Ирод как будто несколько успокоился и долго молча глядел в лицо своей жертвы.
– Так ты помнишь ее маленькую, черный Куш? – говорил он как бы сам с собой. – Помнишь, как и родилась она? Такие же у нее были золотистые волосы? А как росла она, как резвилась?.. Часто она спрашивала, скоро ли придет мой Ирод? Мой!
Он тихо стал гладить ее волосы, оправлять на ней тунику, прикрывая маленькие босые ножки.
– А помнишь, черный Куш, что говорил мне мой маленький Александр, когда я воротился из Египта? Он говорил, что Мариамма часто плакала тогда и велела детям молиться: «Бог отцов наших! Помилуй нашего отца». Так она учила их молиться? Говори – так?
– Так, великий царь: я это помню хорошо.
– Так она любила меня? Тебе было это известно?
– Да, великий царь, я знал, что только тебя одного она любила.
– А расскажи еще, добрый черный Куш, как она плакала, когда думала, что Томирисса убила Кира, что я умер.
– Очень плакала, бедненькая; а потом так обрадовалась, крошка, так обнимала и целовала тебя и меня, на радостях обнимала.
– И тебя обнимала! – Ирод схватился было за меч.
– Да, ведь я был ее конем…
В это время рабы принесли серебряную раку и мед в больших глиняных кувшинах и поставили на пол у порога опочивальни.
– Выйдите отсюда! – повелительно сказал Ирод. – И ты, Рамзес, и ты, черный Куш… Я позову вас после.

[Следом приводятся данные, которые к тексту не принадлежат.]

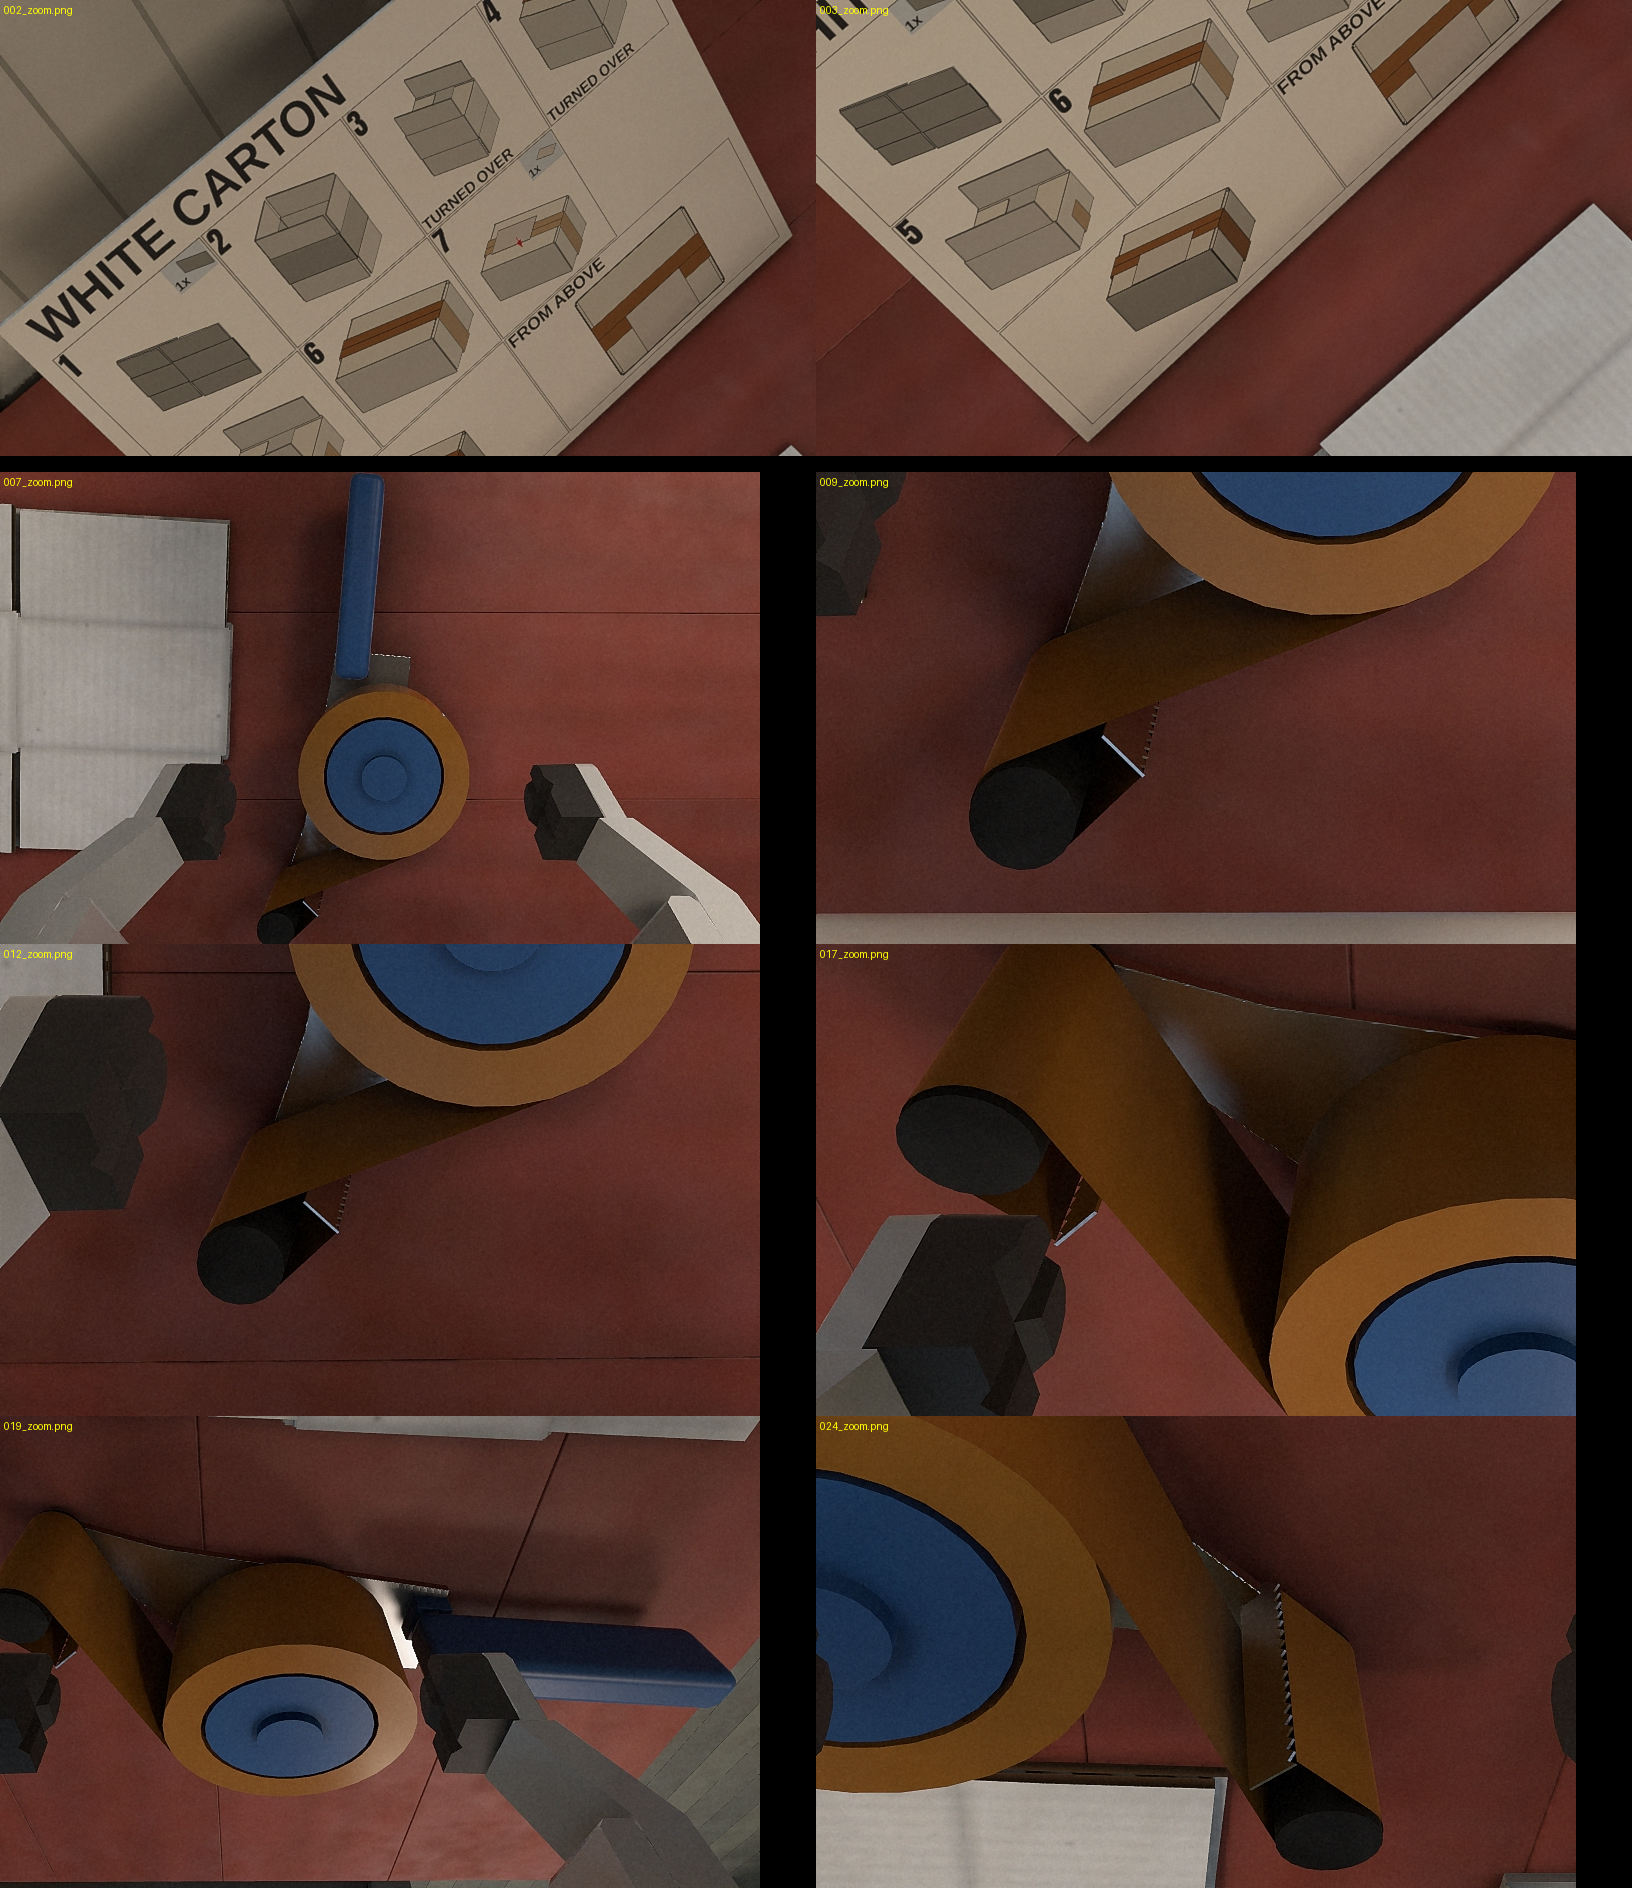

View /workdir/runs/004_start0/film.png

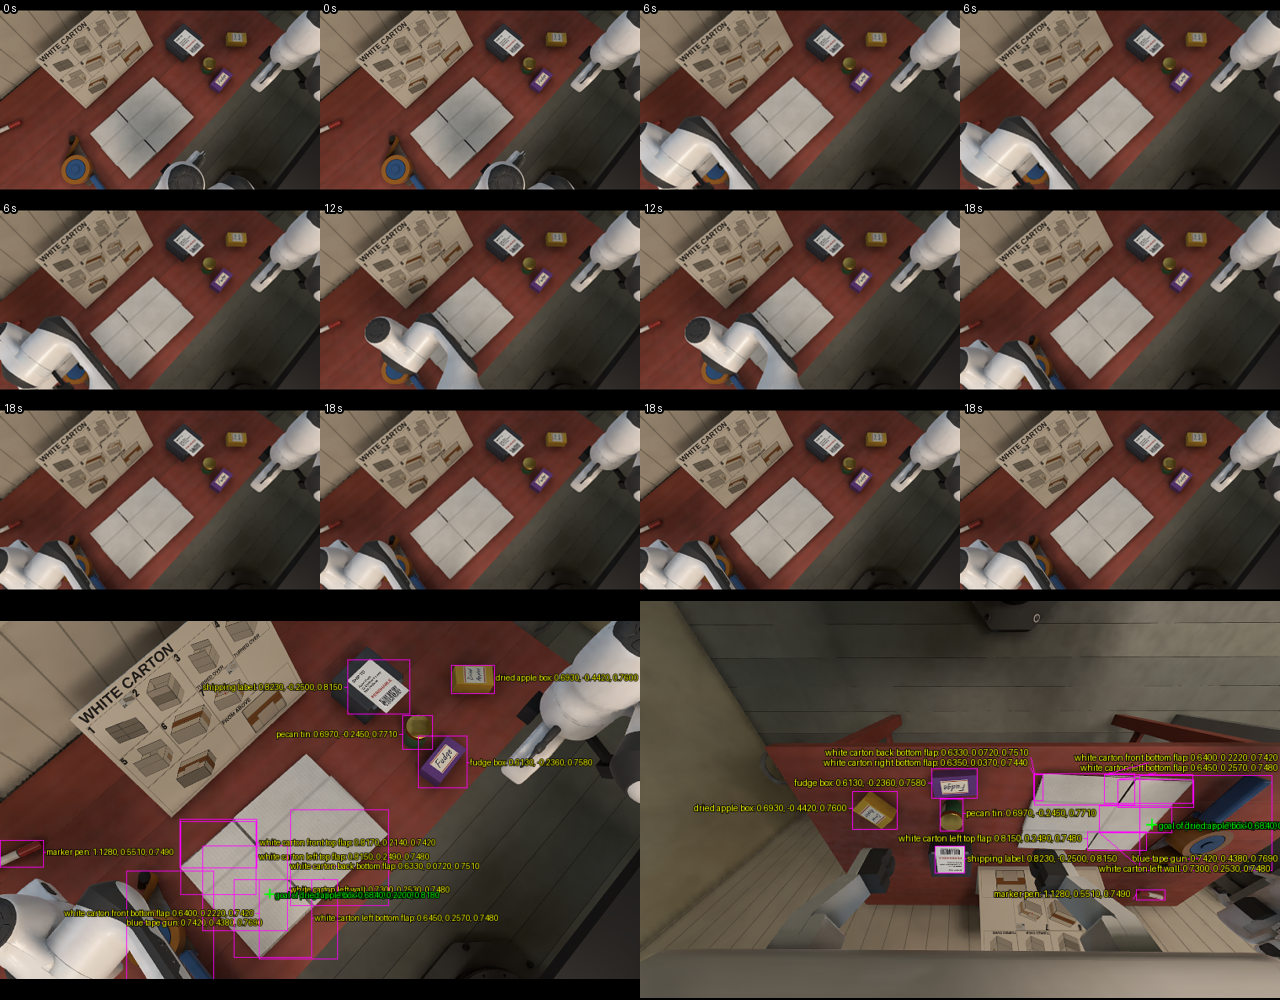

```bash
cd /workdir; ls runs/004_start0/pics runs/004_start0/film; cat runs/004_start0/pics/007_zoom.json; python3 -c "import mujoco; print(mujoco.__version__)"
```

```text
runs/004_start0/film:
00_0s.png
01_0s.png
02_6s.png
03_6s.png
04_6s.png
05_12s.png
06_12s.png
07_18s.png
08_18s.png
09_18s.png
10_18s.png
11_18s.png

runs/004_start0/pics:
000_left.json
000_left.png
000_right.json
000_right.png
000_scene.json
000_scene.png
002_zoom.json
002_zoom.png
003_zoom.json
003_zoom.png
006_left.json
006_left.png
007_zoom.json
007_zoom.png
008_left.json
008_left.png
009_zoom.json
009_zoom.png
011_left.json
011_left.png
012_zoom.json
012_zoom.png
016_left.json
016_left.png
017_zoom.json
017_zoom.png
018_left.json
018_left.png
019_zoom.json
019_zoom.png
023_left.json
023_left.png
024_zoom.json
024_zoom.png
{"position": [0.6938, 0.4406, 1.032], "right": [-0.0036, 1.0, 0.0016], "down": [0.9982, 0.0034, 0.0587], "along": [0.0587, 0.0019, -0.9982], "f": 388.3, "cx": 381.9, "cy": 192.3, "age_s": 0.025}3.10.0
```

Когда все вышли, Ирод осторожно приподнял с ложа тело Мариаммы и долго целовал ее. Потом снял с мертвой тунику, взглянул на рану, нанесенную ей ночью… Рана затянулась испекшеюся кровью… Как бы боясь причинить боль усопшей, он нежно опустил ее в раку, расправил на плечах и на груди покойницы ее пышные волосы, постоял над ней, как бы прощаясь, потом перенес раку с телом на мраморный стол у оконной ниши и стал наполнять раку медом, чистым, как ключевая вода. Густая влага скоро покрыла все тело и лицо покойной, которое казалось еще нежнее и миловиднее под прозрачной влагой. Покрыв раку стеклянной крышкой с изображением на ней, по углам, серебряных крылатых херувимов, Ирод позвал евнуха и рабов и велел последним вынести пустые амфоры и чисто-начисто замыть все следы меда на полу и на раке. Теперь он распоряжался, по-видимому, совсем спокойно. Постояв некоторое время над ракой, он приказал Рамзесу взять у главной рабыни царицы дорогой покров из пурпурного виссона с золотыми кистями и сам покрыл им раку. Затем, совершенно разбитый бессонной ночью, обессиленный от душевных мук, от горя и раскаяния, он опустился на ложе, на котором еще так недавно покоилась Мариамма, и погрузился в глубокий сон. Рамзес, оставшийся тут же, долго смотрел на своего спящего господина, лицо которого по временам подергивалось судорогами, а потом и сам забылся сном, расположившись у порога опочивальни, на полу, так, чтобы никто не мог войти туда, где спал Ирод.